Good for you and I'm not suprised!!

You know the trouble is that midwives in Australia think that we stuff around in the birth process too much here!! Maybe a trip to the US is warranted! Hee Hee....:idea:

We have an OB who still wants enemas because he's scared he'll see a little poop for the 2 minutes he's there to catch I've been known to tell his patients you have the right to refuse. As it's been said document anything that any patient does that's against P&P and that you've informed them what the protocol is. Our big one is patients want to go smoke which you can't do on Mag or PCA or Pit or..... so they go anyway off goes their medication I can't restrain them.

Specializes in Midwifery.

Someone needs to tell him if hes scared of poo then hes in the wrong job.

Mary Cronk a midwife in the UK tells an interesting story about her experiences many years ago with obs demanding women be given ememas on admission. She refused to do it (because there is no evidence to support it has any benefit). So she would ring the ob at home and tell him she was refusing on the basis that it was a pointless procedure; and if he required his patient to have an enema, he needed to come in and do it himself! Funnily enough, he stopped ordering them after awile!

Specializes in Community, OB, Nursery.

That is HYSTERICAL, Oz. That's one thing I've never seen our OBs order, very thankfully. The closes thing I had was a pt take a bunch of castor oil once trying to bring on labor...all she got was a bad case of the runs and some killer cramps.

He very seldom has a chance to have anything to do with the poo because he just comes in to catch so it's cleaned up all an enema does is cause a bigger mess in the end.

Specializes in OB, Post Partum, Home Health.
What happens if a woman refuses what a hospital considers "protocal'? What if she flat out refuses to have an I.V., amniotomy, EFM, ect.?

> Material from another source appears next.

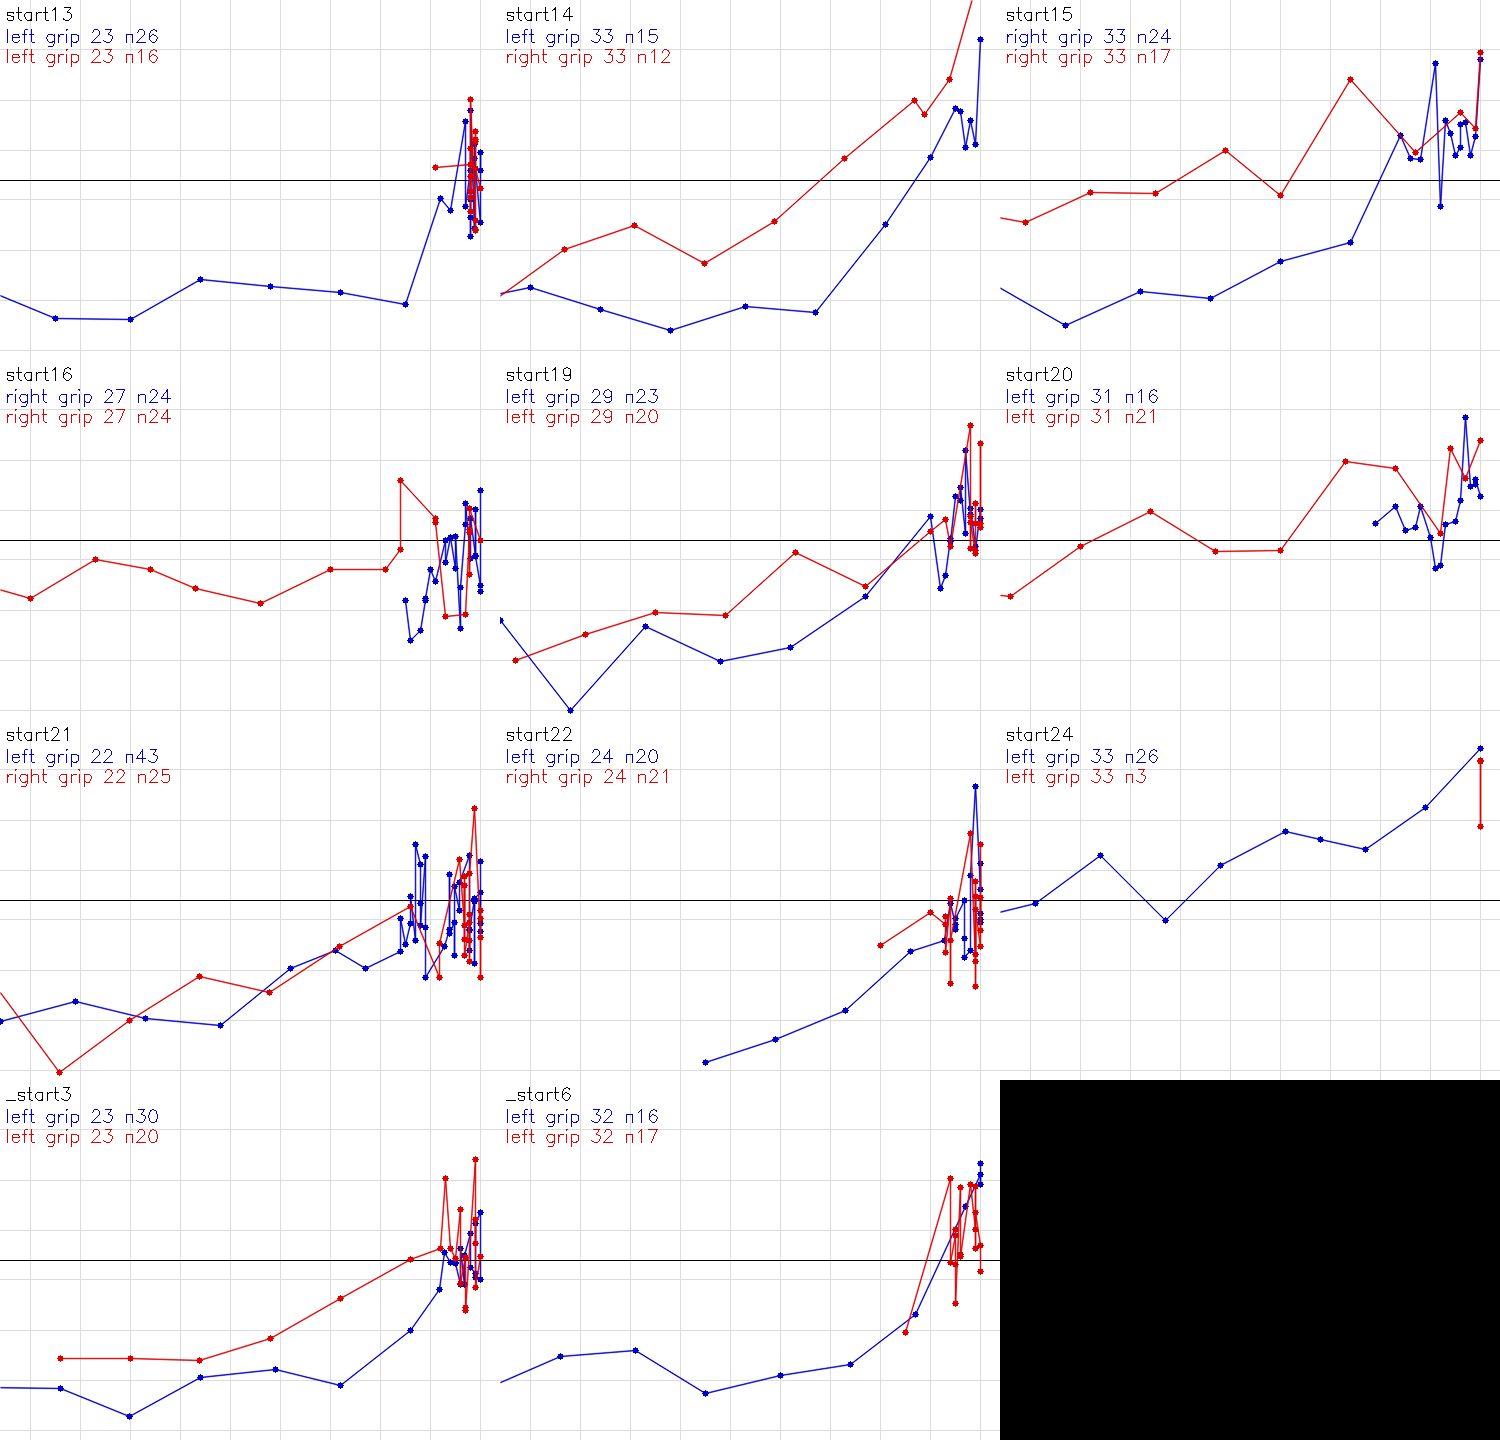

I agree with what everyone else is saying....if it's not harmful to the patient or the baby, no biggie. If it is harmful or potentially harmful, I have them sign an AMA form and document very extensively the teaching that I have done. For example, I had a patient once that came in and wanted to use the Bradley Method-fine, no problem there. She was however very unprepared, I think she just thought the Bradley Methond meant no medication. She literally screamed at the top of her lungs for eleven hours straight-she didn't even stop screaming between contractions!! We had to move patients to rooms in the med-surg department because they were complaining about her and they couldn't sleep. She refused an IV, she refused ANY monitoring, not even intermittent or fetoscope. At one point her husband asked me "is everything OK?" I had to give him the honest answer-"I am assuming so but since you won't let me do any monitoring, I can't be sure." He then actually said to me "well, I don't mean the baby, I don't care about the baby, I mean with my wife." I had this patient sign an AMA form and I documented that conversation as well!

But I do have another question....is amniotomy standard procedure in your hospital????????

Specializes in Family NP, OB Nursing.

Routinely, for an admit already in labor: No. Sometimes the docs will use AROM as the first step in a postdate induction with a favorable cervix and every once in awhile a doc will AROM to speed things along, but our docs usually just wait until it breaks on its own.

It's one thing they are pretty good about it and as the one OB always says, "I ain't gonna go courtin' no trouble."

ours go courting trouble because the do AROM some at 1 cm because he can and another usually starts pit about 7am and will break water when his are 4cm you can't convince them that it really only speeds things up on average 30 minutes again they don't have time to wait or they can intervene and put internal monitors in...but again we have the majority induced or augmented...hopefully they are changing some with more info on late preterm.